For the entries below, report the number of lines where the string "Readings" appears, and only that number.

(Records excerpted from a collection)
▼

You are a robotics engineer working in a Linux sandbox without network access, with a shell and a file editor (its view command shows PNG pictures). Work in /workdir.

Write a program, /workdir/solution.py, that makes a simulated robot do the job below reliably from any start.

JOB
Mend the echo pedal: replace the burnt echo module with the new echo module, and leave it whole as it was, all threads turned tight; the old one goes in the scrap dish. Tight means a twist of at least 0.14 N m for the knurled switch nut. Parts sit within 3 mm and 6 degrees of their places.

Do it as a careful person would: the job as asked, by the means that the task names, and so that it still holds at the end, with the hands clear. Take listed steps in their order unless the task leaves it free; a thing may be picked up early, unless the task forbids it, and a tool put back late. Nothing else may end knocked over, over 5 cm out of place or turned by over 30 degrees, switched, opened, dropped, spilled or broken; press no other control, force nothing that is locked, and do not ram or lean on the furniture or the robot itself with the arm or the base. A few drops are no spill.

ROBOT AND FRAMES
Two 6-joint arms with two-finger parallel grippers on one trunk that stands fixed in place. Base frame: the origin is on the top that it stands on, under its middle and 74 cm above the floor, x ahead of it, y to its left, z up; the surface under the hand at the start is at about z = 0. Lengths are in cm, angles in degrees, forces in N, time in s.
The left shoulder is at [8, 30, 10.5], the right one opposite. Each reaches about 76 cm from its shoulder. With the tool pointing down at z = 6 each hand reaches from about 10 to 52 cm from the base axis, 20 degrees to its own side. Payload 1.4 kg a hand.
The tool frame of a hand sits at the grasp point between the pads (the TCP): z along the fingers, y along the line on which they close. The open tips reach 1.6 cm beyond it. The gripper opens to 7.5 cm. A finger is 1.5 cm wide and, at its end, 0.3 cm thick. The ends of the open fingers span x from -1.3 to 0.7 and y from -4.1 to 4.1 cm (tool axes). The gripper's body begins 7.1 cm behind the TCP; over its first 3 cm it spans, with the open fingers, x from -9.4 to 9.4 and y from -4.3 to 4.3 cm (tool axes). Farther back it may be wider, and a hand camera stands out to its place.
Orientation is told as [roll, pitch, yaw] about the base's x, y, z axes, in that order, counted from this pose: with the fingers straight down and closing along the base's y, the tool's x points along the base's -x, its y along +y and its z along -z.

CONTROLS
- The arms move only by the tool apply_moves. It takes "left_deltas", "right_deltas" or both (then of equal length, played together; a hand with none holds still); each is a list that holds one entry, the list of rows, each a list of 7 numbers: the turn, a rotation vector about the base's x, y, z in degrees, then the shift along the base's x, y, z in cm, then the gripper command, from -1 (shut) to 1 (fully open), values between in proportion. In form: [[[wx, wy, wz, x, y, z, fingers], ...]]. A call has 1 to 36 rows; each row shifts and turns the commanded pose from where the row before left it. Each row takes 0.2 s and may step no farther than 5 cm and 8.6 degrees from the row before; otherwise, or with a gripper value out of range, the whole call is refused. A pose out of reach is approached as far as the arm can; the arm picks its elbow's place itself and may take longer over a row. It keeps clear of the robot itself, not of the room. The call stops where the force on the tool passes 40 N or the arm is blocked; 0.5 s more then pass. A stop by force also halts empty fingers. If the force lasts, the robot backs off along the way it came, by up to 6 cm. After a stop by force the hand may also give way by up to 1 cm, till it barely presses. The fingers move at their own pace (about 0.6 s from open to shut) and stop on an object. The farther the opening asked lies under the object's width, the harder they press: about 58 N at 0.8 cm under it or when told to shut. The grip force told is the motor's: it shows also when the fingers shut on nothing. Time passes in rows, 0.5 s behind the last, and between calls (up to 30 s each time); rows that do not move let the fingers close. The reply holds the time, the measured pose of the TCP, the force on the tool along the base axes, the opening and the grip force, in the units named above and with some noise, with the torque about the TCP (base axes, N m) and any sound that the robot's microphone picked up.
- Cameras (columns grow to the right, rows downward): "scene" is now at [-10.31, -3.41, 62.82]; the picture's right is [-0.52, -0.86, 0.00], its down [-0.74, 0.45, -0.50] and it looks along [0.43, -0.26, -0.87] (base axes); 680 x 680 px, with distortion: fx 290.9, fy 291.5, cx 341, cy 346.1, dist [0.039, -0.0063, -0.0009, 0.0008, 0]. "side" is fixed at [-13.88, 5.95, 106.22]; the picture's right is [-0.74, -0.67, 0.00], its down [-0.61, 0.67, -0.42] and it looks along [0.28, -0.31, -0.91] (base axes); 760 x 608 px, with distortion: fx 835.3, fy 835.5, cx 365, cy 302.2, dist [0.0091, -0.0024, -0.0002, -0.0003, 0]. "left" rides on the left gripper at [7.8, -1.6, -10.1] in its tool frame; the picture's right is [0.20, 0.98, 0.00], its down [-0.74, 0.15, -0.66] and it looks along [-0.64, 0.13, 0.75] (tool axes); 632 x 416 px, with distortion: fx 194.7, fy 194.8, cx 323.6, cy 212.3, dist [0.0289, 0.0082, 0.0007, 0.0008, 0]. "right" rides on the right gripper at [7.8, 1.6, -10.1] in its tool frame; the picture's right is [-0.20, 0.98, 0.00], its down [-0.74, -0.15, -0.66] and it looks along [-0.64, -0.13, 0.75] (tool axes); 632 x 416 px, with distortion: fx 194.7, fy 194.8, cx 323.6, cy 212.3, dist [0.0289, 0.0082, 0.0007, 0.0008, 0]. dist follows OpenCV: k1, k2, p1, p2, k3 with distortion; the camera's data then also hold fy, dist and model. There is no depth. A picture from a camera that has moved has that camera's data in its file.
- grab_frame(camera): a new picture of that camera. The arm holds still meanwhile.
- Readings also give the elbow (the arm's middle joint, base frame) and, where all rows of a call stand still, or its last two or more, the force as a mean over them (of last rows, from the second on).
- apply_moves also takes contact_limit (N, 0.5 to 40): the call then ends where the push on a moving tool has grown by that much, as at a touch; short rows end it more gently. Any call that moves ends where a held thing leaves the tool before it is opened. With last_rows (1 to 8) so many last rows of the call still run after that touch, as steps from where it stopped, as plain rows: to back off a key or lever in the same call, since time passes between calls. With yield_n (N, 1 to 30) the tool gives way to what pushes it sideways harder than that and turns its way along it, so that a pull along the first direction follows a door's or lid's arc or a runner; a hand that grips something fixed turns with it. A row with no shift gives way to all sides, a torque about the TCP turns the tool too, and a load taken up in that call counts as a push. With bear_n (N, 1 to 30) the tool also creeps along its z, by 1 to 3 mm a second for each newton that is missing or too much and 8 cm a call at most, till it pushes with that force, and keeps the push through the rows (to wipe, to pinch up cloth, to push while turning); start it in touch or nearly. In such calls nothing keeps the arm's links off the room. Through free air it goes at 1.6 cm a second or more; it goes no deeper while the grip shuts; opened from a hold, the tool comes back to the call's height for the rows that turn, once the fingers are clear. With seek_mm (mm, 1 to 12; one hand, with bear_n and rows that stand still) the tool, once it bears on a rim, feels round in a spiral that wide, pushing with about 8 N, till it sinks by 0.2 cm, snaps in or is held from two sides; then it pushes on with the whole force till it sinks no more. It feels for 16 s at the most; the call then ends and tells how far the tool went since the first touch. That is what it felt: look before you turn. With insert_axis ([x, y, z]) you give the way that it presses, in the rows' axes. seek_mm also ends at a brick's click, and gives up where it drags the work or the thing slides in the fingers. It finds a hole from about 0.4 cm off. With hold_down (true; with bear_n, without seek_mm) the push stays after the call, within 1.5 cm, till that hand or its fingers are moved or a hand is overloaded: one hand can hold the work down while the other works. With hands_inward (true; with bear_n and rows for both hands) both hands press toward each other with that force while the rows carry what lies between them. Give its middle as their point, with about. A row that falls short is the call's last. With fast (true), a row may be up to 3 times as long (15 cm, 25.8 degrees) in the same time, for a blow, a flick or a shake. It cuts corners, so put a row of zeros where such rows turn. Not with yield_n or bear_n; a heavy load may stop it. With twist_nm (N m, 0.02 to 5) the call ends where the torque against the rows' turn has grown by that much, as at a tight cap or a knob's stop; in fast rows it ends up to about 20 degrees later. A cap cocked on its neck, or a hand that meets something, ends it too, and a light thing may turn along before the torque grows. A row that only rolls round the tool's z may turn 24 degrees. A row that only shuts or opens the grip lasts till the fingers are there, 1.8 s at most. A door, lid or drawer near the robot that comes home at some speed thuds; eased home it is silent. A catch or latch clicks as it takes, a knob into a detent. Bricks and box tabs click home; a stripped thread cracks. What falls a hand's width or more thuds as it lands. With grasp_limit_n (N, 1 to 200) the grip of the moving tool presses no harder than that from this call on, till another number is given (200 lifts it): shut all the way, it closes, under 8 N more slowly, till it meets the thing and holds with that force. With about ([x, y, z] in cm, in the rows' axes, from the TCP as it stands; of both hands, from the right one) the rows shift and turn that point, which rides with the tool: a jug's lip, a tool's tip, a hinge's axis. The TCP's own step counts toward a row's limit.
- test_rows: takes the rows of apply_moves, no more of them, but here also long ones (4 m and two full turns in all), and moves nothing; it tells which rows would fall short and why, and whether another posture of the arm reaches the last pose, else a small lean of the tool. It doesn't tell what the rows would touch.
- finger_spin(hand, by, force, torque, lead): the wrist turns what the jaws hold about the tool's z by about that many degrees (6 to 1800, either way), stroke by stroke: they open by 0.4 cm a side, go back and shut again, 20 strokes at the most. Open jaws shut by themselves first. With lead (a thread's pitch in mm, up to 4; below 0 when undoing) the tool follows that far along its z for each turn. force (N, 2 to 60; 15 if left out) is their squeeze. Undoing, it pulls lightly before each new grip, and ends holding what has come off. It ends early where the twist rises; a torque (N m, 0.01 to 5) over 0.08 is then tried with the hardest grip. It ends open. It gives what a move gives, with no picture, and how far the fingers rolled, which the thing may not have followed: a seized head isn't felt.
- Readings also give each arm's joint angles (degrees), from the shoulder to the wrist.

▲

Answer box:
2